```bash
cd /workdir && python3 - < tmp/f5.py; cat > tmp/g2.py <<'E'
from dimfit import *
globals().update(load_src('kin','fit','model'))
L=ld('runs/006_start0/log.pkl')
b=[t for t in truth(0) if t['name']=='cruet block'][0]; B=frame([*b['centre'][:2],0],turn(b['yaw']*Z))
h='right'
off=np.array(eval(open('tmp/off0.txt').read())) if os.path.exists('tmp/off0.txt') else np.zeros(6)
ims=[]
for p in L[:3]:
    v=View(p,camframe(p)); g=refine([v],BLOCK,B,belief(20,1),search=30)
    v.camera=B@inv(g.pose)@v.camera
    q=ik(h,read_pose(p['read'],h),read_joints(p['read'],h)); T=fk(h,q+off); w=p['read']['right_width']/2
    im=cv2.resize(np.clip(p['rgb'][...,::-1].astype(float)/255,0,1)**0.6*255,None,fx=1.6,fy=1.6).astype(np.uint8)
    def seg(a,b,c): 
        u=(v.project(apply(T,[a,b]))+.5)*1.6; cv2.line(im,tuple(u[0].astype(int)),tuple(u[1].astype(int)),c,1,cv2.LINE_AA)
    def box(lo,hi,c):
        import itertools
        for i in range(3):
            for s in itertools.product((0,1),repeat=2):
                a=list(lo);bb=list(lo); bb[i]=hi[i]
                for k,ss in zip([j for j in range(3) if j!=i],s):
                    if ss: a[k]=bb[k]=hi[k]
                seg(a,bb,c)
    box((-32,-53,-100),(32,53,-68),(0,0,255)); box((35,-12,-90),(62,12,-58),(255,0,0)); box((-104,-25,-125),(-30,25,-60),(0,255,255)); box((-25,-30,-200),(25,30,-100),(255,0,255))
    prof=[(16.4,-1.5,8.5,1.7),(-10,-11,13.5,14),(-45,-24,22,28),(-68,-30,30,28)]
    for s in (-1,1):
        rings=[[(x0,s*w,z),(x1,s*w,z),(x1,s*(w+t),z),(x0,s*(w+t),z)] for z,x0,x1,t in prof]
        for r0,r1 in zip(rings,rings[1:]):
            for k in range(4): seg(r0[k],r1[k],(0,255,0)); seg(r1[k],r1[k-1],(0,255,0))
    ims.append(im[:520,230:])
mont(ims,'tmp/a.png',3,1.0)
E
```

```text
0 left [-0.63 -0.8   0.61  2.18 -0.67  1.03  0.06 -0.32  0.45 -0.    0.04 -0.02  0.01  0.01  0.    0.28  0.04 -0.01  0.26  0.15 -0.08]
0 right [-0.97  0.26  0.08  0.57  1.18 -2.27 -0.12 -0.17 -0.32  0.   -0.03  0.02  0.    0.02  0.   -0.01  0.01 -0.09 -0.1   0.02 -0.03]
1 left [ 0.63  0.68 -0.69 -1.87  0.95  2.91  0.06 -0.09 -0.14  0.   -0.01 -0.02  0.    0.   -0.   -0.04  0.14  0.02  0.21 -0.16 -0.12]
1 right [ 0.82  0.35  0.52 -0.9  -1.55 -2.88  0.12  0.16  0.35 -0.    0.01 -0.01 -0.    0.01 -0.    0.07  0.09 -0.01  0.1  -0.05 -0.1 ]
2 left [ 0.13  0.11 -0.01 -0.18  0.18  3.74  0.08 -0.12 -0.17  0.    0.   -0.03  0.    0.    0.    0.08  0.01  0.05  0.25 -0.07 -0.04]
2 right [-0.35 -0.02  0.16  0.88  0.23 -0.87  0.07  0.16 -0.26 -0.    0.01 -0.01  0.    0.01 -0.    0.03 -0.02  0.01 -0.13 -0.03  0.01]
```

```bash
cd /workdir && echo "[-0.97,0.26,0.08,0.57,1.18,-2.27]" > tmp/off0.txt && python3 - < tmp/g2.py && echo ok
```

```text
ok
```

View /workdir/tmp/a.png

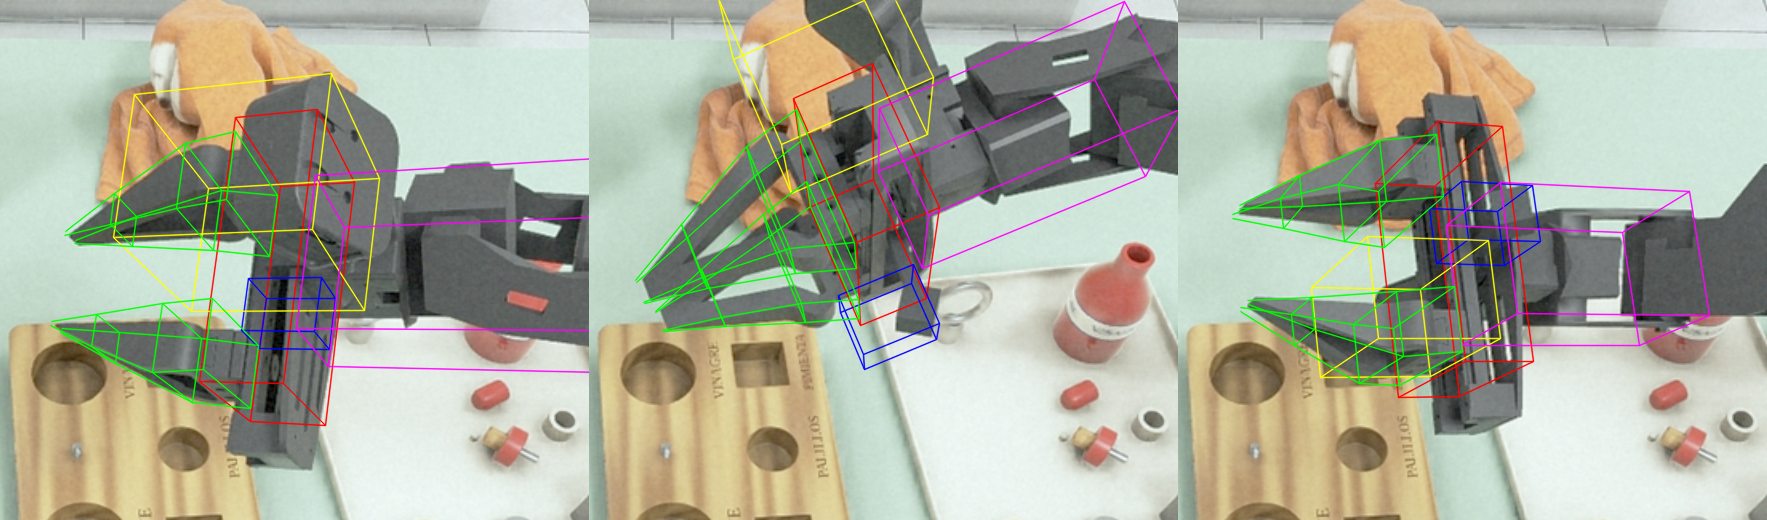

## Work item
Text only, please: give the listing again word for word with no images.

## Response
```bash
cd /workdir && python3 - < tmp/f5.py; cat > tmp/g2.py <<'E'
from dimfit import *
globals().update(load_src('kin','fit','model'))
L=ld('runs/006_start0/log.pkl')
b=[t for t in truth(0) if t['name']=='cruet block'][0]; B=frame([*b['centre'][:2],0],turn(b['yaw']*Z))
h='right'
off=np.array(eval(open('tmp/off0.txt').read())) if os.path.exists('tmp/off0.txt') else np.zeros(6)
ims=[]
for p in L[:3]:
    v=View(p,camframe(p)); g=refine([v],BLOCK,B,belief(20,1),search=30)
    v.camera=B@inv(g.pose)@v.camera
    q=ik(h,read_pose(p['read'],h),read_joints(p['read'],h)); T=fk(h,q+off); w=p['read']['right_width']/2
    im=cv2.resize(np.clip(p['rgb'][...,::-1].astype(float)/255,0,1)**0.6*255,None,fx=1.6,fy=1.6).astype(np.uint8)
    def seg(a,b,c): 
        u=(v.project(apply(T,[a,b]))+.5)*1.6; cv2.line(im,tuple(u[0].astype(int)),tuple(u[1].astype(int)),c,1,cv2.LINE_AA)
    def box(lo,hi,c):
        import itertools
        for i in range(3):
            for s in itertools.product((0,1),repeat=2):
                a=list(lo);bb=list(lo); bb[i]=hi[i]
                for k,ss in zip([j for j in range(3) if j!=i],s):
                    if ss: a[k]=bb[k]=hi[k]
                seg(a,bb,c)
    box((-32,-53,-100),(32,53,-68),(0,0,255)); box((35,-12,-90),(62,12,-58),(255,0,0)); box((-104,-25,-125),(-30,25,-60),(0,255,255)); box((-25,-30,-200),(25,30,-100),(255,0,255))
    prof=[(16.4,-1.5,8.5,1.7),(-10,-11,13.5,14),(-45,-24,22,28),(-68,-30,30,28)]
    for s in (-1,1):
        rings=[[(x0,s*w,z),(x1,s*w,z),(x1,s*(w+t),z),(x0,s*(w+t),z)] for z,x0,x1,t in prof]
        for r0,r1 in zip(rings,rings[1:]):
            for k in range(4): seg(r0[k],r1[k],(0,255,0)); seg(r1[k],r1[k-1],(0,255,0))
    ims.append(im[:520,230:])
mont(ims,'tmp/a.png',3,1.0)
E
```

```text
0 left [-0.63 -0.8   0.61  2.18 -0.67  1.03  0.06 -0.32  0.45 -0.    0.04 -0.02  0.01  0.01  0.    0.28  0.04 -0.01  0.26  0.15 -0.08]
0 right [-0.97  0.26  0.08  0.57  1.18 -2.27 -0.12 -0.17 -0.32  0.   -0.03  0.02  0.    0.02  0.   -0.01  0.01 -0.09 -0.1   0.02 -0.03]
1 left [ 0.63  0.68 -0.69 -1.87  0.95  2.91  0.06 -0.09 -0.14  0.   -0.01 -0.02  0.    0.   -0.   -0.04  0.14  0.02  0.21 -0.16 -0.12]
1 right [ 0.82  0.35  0.52 -0.9  -1.55 -2.88  0.12  0.16  0.35 -0.    0.01 -0.01 -0.    0.01 -0.    0.07  0.09 -0.01  0.1  -0.05 -0.1 ]
2 left [ 0.13  0.11 -0.01 -0.18  0.18  3.74  0.08 -0.12 -0.17  0.    0.   -0.03  0.    0.    0.    0.08  0.01  0.05  0.25 -0.07 -0.04]
2 right [-0.35 -0.02  0.16  0.88  0.23 -0.87  0.07  0.16 -0.26 -0.    0.01 -0.01  0.    0.01 -0.    0.03 -0.02  0.01 -0.13 -0.03  0.01]
```

```bash
cd /workdir && echo "[-0.97,0.26,0.08,0.57,1.18,-2.27]" > tmp/off0.txt && python3 - < tmp/g2.py && echo ok
```

```text
ok
```

View /workdir/tmp/a.png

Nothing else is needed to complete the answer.